II. Whether a statute of limitations barred O'Brien's action.
III. Whether the chancery court erred by not applying principles of implied contract and unjust enrichment.
IV. Whether the chancery court erred in failing to impose a constructive trust and/or equitable lien on the subject property.
Notes

PATRICK M. O‘BRIEN v. ROSE MARIE PEGUES, ISAAC DANIEL SCOTT, VIVIAN AURITA CHATMON, EDWARD LOGAN SCOTT, III, WILLENA VERNETTA WHITE, OCTAVIA LYNNE PACK AND CLAUDETTE DEVELOPMENT, LLC

NO. 2020-CA-00405-COA

IN THE COURT OF APPEALS OF THE STATE OF MISSISSIPPI

09/07/2021

HON. CATHERINE FARRIS-CARTER

DATE OF JUDGMENT: 02/19/2020; COURT FROM WHICH APPEALED: BOLIVAR COUNTY CHANCERY COURT, SECOND JUDICIAL DISTRICT; ATTORNEYS FOR APPELLANT: JOHN MARSHALL ALEXANDER, ROBERT G. JOHNSTON; ATTORNEYS FOR APPELLEES: SHELDON G. ALSTON, ROBERT LANE BOBO; NATURE OF THE CASE: CIVIL - CONTRACT; DISPOSITION: AFFIRMED - 09/07/2021

BEFORE BARNES, C.J., McDONALD, McCARTY AND EMFINGER, JJ.

BARNES, C.J., FOR THE COURT:

¶1. In 2016, Patrick O‘Brien filed suit in the Bolivar County Chancery Court against the heirs at law of Edward Scott (Appellees), seeking payment for expert-witness and consulting services he provided for Scott in a federal arbitration case. The Appellees asserted several affirmative defenses, including statute of limitations. After a bench trial, the chancery court denied O‘Brien the relief requested, finding that there was no evidence of a valid сontract and that the suit was barred by statutes of limitations. The chancery court denied O‘Brien‘s posttrial motions, and he now appeals. Finding no error, we affirm.

FACTS AND PROCEDURAL HISTORY

¶2. Scott was an African-American farmer and businessman in Bolivar County, Mississippi. After the United States Department of Agriculture (USDA) discriminated against Scott in the making and administering of federal agricultural loan programs, Scott lost his farmland (the subject property) to foreclosure. He jоined two class-action suits (Pigford et al. v. Glickman and Brewington et al. v. Glickman) filed in the United States District Court for the District of Columbia, commonly referred to as the “Pigford Litigation” or the “Black Farmers’ Litigation.” The Black Farmers’ Litigation resulted in a consent decree in 1999, which established funds to pay successful claims. The decree had a two-prong arbitration process—Track A and Track B. Track A simply required claimants to prove discrimination resulting in a one-time damage award of $50,000. Track B allowed successful claimants to recover any damages they could prove without any predetermined limitations.

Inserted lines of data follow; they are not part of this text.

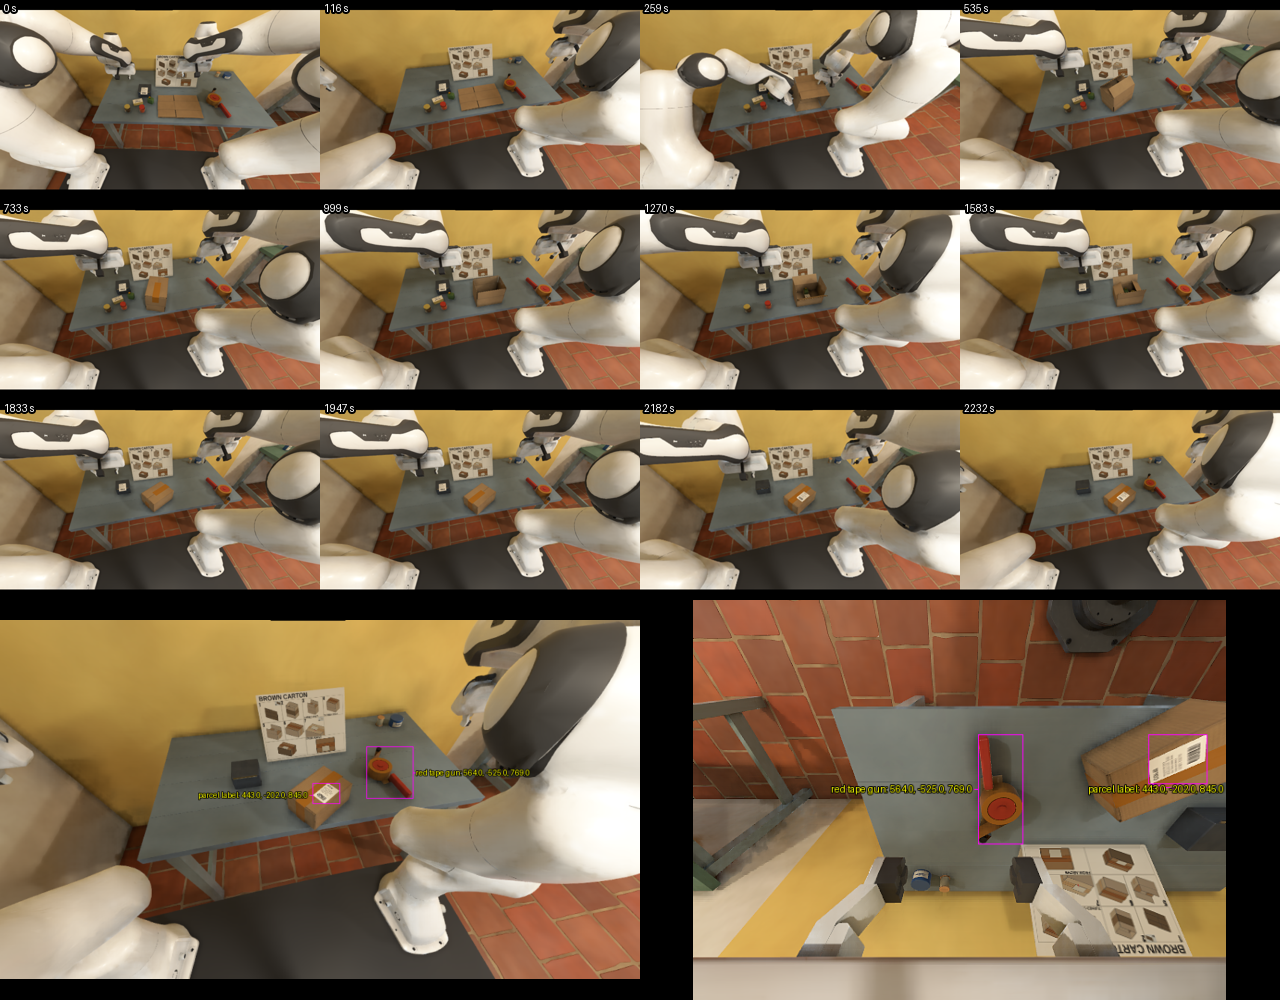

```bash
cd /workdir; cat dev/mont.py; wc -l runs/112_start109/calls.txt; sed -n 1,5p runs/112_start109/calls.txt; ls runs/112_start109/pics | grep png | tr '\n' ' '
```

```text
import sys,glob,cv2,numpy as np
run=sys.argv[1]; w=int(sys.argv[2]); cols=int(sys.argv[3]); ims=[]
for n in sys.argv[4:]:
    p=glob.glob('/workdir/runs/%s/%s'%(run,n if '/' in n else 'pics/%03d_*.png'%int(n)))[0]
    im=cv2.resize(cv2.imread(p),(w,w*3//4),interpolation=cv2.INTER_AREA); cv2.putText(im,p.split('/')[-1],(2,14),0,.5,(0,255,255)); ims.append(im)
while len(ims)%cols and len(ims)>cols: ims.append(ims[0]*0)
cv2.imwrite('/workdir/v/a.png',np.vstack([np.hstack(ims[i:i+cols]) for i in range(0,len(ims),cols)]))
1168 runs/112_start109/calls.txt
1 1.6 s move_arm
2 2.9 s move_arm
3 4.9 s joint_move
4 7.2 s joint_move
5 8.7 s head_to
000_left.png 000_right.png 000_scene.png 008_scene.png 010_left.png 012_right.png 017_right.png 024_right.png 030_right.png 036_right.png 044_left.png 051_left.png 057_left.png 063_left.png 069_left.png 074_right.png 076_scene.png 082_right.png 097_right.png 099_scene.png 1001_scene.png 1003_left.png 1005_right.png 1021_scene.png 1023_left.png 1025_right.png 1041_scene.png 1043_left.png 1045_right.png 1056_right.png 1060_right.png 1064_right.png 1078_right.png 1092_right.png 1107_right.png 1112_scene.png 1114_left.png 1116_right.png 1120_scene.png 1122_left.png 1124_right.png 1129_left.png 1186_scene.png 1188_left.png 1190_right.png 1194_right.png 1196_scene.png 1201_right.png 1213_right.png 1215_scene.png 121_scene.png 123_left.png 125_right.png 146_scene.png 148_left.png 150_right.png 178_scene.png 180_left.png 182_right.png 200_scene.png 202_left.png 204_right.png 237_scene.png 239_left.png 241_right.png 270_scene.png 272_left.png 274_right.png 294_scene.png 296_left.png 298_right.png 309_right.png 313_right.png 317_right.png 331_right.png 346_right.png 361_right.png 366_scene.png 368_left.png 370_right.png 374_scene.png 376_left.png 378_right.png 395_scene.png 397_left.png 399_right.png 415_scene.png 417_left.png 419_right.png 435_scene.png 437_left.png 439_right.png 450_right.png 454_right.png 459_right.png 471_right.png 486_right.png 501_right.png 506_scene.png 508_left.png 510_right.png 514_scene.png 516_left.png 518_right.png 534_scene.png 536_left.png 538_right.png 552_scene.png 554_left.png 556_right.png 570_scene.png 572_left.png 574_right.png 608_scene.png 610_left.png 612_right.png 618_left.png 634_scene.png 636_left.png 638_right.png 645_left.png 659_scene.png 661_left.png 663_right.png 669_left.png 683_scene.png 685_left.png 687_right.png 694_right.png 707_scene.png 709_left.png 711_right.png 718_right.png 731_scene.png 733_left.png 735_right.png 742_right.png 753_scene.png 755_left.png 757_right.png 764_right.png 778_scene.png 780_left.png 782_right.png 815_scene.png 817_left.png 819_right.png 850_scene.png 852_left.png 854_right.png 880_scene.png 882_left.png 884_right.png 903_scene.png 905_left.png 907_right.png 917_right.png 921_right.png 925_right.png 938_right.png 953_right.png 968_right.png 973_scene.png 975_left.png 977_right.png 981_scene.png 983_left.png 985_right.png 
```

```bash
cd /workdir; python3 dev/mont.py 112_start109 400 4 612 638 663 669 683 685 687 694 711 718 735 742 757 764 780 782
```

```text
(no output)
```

¶3. Scott elected to participate in the Track B arbitration and retained attorney Phillip Fraas to represent him.1 In May 2010, Fraas hired O‘Brien as an expert witness in the field of economic damages. Scott‘s arbitration was successful, and he was awarded $9,091,318 on November 16, 2011. The USDA petitioned for rеview, and upon re-examination, the award was reduced to $6,382,028 on April 17, 2012.2 Scott repurchased his farmland for $1,601,000 on December 3, 2013, and conveyed the property, shortly thereafter, to Claudette Development Company LLC, which is owned by Scott‘s children, the Appellees.

¶4. Under the terms of the 1999 consent decree, which allowed for “reasonable attorney‘s fees and costs,” Fraas filed a motion to recover his fees from the Department of Justice (DOJ). This included O‘Brien‘s fees totaling $134,587. In the meantime, O‘Brien sent Scott a letter on May 16, 2014, asking for payment of his bill. He explained that he “had decided to wait for the DOJ‘s payment of [his] fees to avoid [Scott‘s] having to pay [him] and wait for repayment[,]” but the government‘s “never ending delays” left him “with no option [other] than to seek payment directly from [Scott].” Scott‘s daughter, Willena White, paid O‘Brien $20,000, as O‘Brien had indicated that upon receipt of the DOJ‘s payment, he would reimburse White for the money she paid.

¶5. On July 15, 2014, the USDA filed a petition, asserting that “Fraas‘s bill [was] replete with excessive, redundant, and unnecessary hours.” The petition further alleged that O‘Brien‘s bill was “four times as high as O‘Brien‘s bills submitted in other fee petitions[;] . . . fraught with highly inflated, non-contemporaneous time entries[;] and does not provide a reliable basis for an award.” Thus, it was the USDA‘s contention that O‘Brien‘s bill “should be 4x lоwer in this case, not 4x higher, than in other Track B cases.” After a lengthy negotiation, Fraas agreed to accept sixty-five percent (65%) of the original bill, and Fraas issued O‘Brien a check for $71,971 on March 2, 2015. This payment, coupled with the $20,000 payment from White, left a remaining balance of $42,616 for O‘Brien‘s services under his original bill.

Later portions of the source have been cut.